An organizer by trade, Eady reached out with action items and published an open letter to clearly outline what needed to be done to course correct. “We found out that previous letters from alums had been sent, but the network just never responded,” Eady says. 

While the network did make some structural changes, it wasn’t lost on Eady that none of those changes happened without repeated follow-ups from her and the other organizers. Some of their demands weren’t met until the grievances became more public, potentially gaining the attention of donors before the network’s annual fundraising event.

“I do feel like some of their responses to us were more about saving face,” Eady says. 

In her efforts to live up to the action items her former student generously outlined, McGheehan frequently finds herself floundering. The work to identify whiteness and how it is woven into the school system is still new to McGeehan. She’s often fighting her own urge to fall back on “I love these girls and that’s enough.”

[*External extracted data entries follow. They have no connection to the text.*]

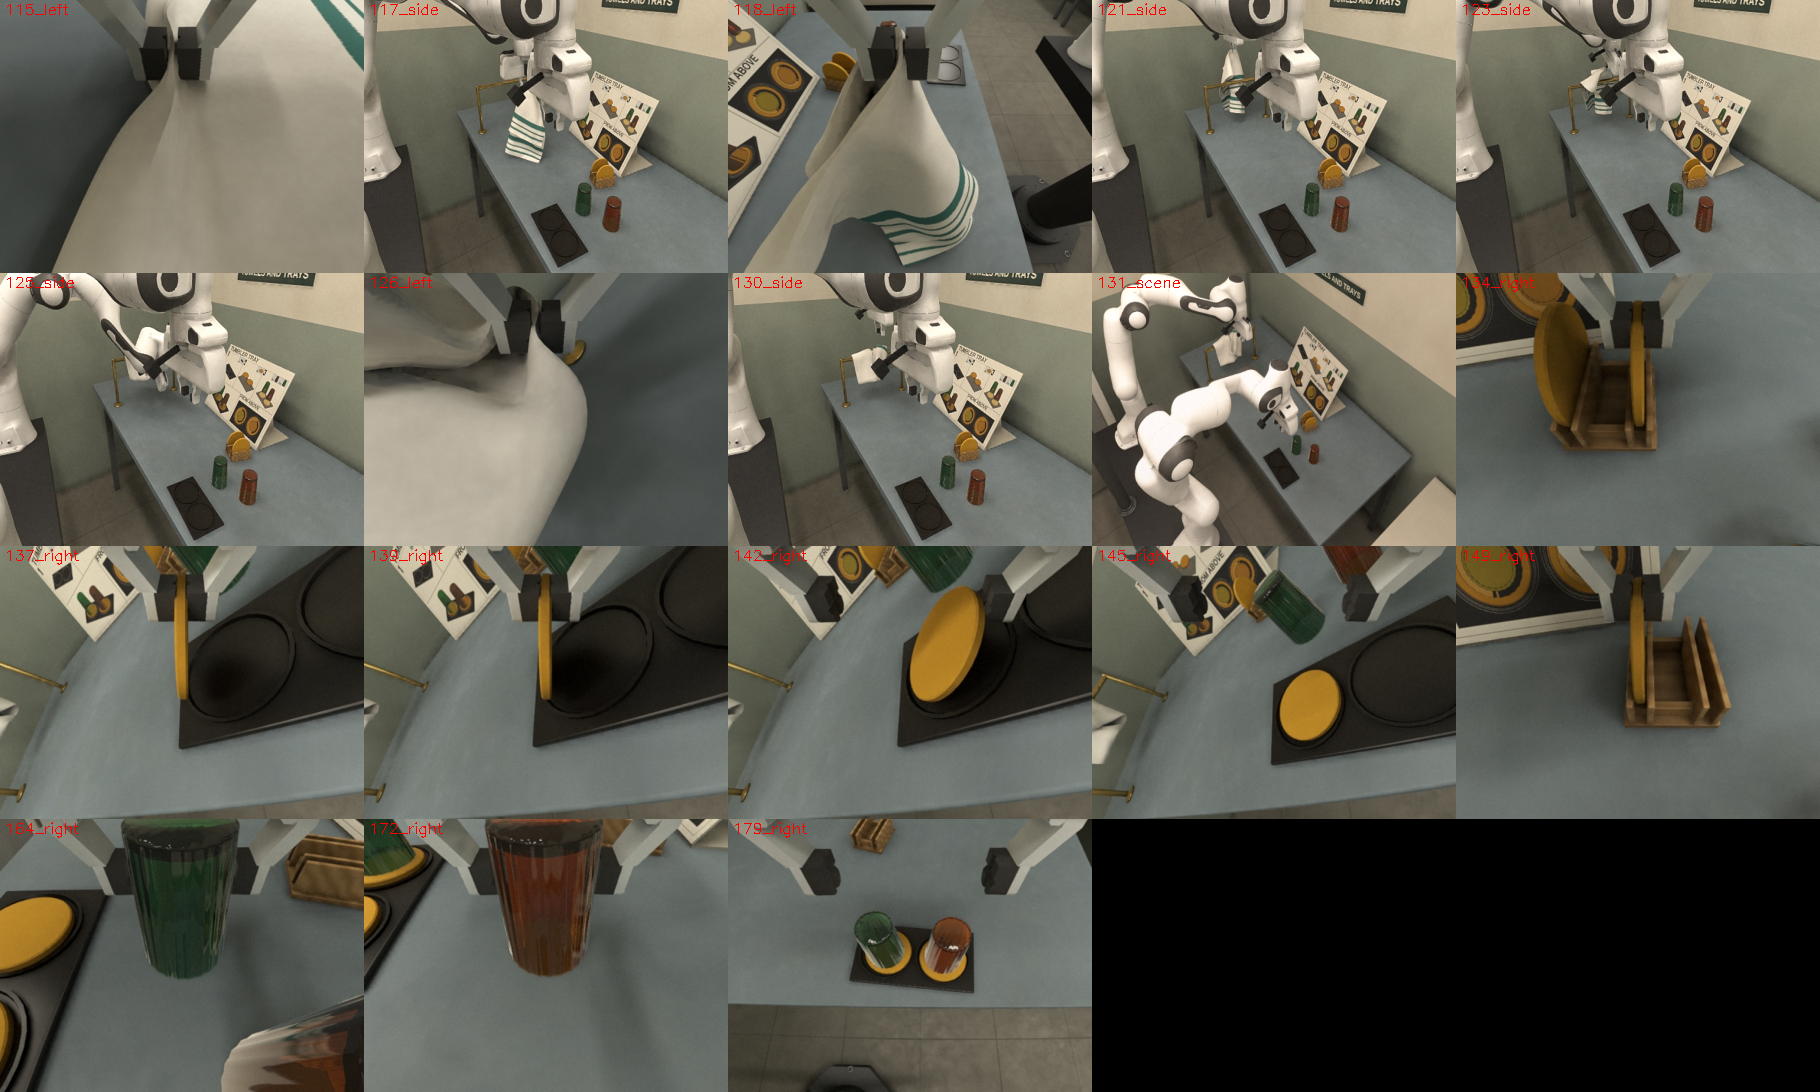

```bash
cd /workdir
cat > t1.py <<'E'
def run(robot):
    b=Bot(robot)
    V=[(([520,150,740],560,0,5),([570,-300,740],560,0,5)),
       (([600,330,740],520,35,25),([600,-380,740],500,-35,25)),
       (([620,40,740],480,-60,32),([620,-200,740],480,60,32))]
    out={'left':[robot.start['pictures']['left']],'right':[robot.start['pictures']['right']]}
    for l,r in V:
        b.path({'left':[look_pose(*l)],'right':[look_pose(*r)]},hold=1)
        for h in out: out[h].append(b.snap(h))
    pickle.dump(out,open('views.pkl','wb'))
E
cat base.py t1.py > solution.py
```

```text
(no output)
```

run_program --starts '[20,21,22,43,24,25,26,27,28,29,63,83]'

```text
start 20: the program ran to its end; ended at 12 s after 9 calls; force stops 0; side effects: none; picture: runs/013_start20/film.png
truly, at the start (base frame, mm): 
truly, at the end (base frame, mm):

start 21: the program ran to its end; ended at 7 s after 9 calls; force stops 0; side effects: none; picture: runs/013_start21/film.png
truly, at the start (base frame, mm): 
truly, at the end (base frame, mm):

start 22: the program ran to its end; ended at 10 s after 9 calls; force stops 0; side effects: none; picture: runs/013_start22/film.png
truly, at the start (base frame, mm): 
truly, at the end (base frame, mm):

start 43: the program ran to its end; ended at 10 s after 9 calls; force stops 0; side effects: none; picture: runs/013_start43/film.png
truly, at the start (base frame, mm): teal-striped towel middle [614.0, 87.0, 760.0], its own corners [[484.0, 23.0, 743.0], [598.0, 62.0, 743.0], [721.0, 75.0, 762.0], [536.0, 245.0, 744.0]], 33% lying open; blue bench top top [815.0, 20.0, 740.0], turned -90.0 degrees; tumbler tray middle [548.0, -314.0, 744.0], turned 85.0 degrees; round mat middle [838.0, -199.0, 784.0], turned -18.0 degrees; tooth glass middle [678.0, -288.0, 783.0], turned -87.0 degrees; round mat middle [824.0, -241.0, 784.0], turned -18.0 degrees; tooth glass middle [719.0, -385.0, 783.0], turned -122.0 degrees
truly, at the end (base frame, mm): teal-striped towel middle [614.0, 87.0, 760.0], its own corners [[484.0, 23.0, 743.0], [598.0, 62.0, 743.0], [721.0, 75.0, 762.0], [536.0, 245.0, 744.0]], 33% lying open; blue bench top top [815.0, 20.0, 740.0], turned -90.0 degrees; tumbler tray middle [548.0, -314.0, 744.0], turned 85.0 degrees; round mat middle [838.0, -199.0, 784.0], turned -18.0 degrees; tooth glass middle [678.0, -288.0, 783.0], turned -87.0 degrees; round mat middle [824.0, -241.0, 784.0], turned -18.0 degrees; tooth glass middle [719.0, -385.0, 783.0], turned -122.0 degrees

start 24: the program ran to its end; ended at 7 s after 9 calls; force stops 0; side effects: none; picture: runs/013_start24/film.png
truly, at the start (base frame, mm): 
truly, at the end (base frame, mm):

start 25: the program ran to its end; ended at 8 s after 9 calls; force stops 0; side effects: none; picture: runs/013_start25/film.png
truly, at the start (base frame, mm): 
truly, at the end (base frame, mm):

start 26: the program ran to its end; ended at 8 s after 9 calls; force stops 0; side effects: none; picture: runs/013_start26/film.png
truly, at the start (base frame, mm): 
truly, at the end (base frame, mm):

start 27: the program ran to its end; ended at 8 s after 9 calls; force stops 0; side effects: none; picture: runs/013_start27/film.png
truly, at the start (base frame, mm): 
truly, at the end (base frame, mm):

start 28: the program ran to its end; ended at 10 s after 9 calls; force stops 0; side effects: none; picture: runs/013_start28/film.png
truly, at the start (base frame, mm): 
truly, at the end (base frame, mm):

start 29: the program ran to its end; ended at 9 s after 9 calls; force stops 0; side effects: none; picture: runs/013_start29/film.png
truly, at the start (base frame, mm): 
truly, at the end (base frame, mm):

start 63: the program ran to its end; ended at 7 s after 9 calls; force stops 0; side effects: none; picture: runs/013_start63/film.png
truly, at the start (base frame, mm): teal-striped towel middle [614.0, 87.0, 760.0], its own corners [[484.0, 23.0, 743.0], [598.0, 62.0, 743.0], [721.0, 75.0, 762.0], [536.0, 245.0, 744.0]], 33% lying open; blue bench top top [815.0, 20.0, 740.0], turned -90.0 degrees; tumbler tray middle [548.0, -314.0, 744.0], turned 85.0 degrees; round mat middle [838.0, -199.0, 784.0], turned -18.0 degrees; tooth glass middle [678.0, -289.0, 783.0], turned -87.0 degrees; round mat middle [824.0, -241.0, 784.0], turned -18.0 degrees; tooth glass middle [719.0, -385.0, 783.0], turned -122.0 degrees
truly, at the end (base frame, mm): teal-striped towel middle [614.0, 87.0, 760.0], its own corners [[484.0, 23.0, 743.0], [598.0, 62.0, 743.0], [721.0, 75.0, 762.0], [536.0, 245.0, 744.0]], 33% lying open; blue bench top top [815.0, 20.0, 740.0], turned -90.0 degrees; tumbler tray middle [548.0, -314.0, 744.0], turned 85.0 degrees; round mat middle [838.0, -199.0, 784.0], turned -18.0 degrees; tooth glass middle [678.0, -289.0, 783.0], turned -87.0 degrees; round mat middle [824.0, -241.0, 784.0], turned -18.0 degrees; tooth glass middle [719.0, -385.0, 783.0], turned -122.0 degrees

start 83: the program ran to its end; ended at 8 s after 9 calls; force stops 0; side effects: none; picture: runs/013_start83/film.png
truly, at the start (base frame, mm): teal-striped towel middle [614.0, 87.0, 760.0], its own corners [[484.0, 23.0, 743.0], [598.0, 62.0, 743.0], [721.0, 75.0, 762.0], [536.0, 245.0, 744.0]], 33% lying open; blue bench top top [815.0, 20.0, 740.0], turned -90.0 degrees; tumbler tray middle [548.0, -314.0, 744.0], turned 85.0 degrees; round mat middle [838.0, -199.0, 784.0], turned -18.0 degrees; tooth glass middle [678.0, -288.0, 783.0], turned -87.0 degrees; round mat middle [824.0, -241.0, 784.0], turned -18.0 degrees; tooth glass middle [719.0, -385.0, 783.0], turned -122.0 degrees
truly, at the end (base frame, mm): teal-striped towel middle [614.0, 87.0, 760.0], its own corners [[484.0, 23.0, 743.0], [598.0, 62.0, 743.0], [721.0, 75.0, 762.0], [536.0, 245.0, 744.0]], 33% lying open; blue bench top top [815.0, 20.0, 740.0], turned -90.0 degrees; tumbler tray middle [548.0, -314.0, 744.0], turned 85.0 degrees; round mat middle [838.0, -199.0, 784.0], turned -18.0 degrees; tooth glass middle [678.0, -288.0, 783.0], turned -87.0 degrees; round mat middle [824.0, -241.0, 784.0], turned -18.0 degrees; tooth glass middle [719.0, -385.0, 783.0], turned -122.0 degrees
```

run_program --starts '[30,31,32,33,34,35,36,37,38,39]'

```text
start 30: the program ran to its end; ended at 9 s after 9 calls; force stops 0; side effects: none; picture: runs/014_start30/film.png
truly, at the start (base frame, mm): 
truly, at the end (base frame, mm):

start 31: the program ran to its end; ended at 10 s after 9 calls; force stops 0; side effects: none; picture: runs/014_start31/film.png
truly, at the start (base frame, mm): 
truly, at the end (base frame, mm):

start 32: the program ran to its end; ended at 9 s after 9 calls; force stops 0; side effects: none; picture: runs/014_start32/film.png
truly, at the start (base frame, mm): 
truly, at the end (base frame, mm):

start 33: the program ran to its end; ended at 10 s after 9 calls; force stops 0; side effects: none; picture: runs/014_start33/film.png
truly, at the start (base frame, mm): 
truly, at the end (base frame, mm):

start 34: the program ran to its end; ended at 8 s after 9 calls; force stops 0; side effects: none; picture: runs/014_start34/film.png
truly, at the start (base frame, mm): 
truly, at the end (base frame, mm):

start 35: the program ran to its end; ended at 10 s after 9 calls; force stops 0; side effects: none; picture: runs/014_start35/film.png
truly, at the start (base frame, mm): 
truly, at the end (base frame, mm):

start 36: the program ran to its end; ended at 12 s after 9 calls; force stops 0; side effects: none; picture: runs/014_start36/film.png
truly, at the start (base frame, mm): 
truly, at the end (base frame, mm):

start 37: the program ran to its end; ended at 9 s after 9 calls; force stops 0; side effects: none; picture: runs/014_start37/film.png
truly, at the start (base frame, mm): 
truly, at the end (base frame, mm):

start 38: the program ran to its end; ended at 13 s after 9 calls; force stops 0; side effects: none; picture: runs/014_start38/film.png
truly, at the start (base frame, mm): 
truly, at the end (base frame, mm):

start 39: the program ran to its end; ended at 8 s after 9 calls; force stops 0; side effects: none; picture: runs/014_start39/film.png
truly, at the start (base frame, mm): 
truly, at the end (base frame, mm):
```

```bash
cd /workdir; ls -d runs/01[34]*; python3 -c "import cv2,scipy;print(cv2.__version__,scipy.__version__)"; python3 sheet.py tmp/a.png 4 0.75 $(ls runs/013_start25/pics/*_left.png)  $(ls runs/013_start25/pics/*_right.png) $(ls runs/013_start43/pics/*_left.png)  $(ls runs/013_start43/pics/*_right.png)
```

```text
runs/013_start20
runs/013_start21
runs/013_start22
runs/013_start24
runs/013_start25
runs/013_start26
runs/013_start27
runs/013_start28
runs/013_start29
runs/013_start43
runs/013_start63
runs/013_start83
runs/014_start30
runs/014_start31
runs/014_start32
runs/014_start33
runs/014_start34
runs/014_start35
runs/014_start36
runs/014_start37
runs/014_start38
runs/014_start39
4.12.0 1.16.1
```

Not only must she constantly challenge herself to do this work, she also confronts the reality that some of her teachers would rather not try at all. 

“Some teachers just don’t have the bandwidth for it,” McGeehan admitted. “It doesn’t mean I don’t push them in very direct ways. But, I’m very aware of their limits.”

Keturah Kendrick is the author of No Thanks: Black, Female and Living in the Martyr-Free Zone, She has written for NBC News, The HuffPost, Newsweek, Insider and numerous other publications. A former educator, Kendrick taught at The Young Women’s Leadership School of East Harlem for ten years. She resides in New York City.